Тут вместе с запахом камня и влажной прохлады на меня вдруг накатили воспоминания. О боже! Пахло строгостью, законом, ответственностью, отцом и богом. Я украл. Я не был раненым героем, который возвращается домой с поля боя, Я не был бедным ребенком, который, вернувшись домой, находит у матери блаженное тепло и сочувствие. Я был вором, я был преступником. Там, наверху, меня ждали не прибежище, не постель и сон, не еда и уход, не утешение, не прощение. Меня ждали вина и суд.

Тогда, в темной вечерней прихожей и на долгой лестнице, по ступеням которой я с трудом поднимался, мне впервые в жизни довелось подышать холодным эфиром, одиночеством, судьбой. Я не видел выхода, у меня не было ни планов, ни страха, ничего, кроме холодного, сурового чувства: «Так надо». Цепляясь за перила, я поднялся. Перед стеклянной дверью мне захотелось еще на минутку присесть на лестницу, перевести дух, успокоиться. Я этого не сделал, это не имело смысла. Надо было войти. Когда я открывал дверь, мне подумалось: который теперь час?

Я вошел в столовую. Они сидели вокруг стола, только что кончив есть, блюдо с яблоками еще не убрали. Было около восьми часов. Никогда я без спросу так поздно не возвращался домой, никогда не отсутствовал за ужином.

– Слава богу, пришел! – с живостью воскликнула мать. Я понял – она беспокоилась обо мне. Она бросилась ко мне и в испуге застыла, увидев мое лицо и мою грязную, изодранную одежду.
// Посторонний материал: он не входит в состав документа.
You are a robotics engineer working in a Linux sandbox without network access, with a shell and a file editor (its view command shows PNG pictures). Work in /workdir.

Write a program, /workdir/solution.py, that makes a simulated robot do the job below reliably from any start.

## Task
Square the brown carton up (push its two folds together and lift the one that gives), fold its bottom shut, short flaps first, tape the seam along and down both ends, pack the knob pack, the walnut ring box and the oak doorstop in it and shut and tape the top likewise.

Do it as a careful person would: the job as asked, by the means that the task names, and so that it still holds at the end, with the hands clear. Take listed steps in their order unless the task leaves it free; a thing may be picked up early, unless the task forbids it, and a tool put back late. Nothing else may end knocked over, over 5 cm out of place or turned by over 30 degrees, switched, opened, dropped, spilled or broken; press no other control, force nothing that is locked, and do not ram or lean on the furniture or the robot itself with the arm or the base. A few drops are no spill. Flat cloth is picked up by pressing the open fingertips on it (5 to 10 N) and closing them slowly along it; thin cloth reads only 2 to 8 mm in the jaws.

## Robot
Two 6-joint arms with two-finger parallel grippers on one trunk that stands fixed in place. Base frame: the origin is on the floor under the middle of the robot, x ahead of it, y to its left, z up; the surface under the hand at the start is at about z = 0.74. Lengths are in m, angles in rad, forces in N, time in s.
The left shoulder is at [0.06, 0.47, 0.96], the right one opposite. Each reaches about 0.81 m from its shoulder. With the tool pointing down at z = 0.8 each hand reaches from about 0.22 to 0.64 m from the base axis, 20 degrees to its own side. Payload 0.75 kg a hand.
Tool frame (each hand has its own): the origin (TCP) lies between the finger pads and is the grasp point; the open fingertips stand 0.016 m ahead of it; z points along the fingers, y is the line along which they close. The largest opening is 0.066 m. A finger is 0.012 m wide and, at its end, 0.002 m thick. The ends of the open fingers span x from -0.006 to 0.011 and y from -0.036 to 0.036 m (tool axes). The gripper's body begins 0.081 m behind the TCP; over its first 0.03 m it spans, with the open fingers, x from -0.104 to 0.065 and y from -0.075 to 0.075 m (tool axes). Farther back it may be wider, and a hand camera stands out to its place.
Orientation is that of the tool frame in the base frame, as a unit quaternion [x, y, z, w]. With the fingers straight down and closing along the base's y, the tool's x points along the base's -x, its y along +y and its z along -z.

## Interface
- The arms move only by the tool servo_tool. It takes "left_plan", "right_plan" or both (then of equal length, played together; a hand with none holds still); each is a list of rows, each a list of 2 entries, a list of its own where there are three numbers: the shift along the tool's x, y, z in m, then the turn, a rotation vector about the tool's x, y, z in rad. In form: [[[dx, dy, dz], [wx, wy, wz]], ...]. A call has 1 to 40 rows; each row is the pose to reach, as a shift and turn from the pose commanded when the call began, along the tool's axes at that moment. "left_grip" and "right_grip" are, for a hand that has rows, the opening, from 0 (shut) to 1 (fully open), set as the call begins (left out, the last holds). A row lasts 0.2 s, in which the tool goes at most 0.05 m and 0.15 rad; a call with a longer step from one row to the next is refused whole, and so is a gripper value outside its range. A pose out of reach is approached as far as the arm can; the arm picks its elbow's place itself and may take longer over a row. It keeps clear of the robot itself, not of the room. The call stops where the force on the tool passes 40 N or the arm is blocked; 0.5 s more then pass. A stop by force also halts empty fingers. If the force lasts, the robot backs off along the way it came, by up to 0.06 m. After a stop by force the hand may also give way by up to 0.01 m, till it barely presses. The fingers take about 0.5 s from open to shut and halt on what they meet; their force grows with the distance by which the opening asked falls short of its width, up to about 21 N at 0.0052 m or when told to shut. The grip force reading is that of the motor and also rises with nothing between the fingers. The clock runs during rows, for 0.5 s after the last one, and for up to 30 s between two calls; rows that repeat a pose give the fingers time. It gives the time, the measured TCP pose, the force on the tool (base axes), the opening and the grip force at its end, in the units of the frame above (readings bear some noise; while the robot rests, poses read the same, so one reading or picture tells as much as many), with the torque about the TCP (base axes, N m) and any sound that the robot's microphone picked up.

Я ничего не сказал и ни на кого не взглянул, но ясно почувствовал, что отец и мать выразительно переглянулись. Отец, сдерживая себя, молчал; я чувствовал, в каком он гневе. Мать занялась мною, мне вымыли лицо и руки, налепили пластырь, затем меня кормили. Сочувствие и забота окружали меня, я сидел молча, до глубины души пристыженный, ощущая тепло и наслаждаясь им с нечистой совестью. Затем меня отправили в постель. Я протянул руку отцу, не взглянув на него.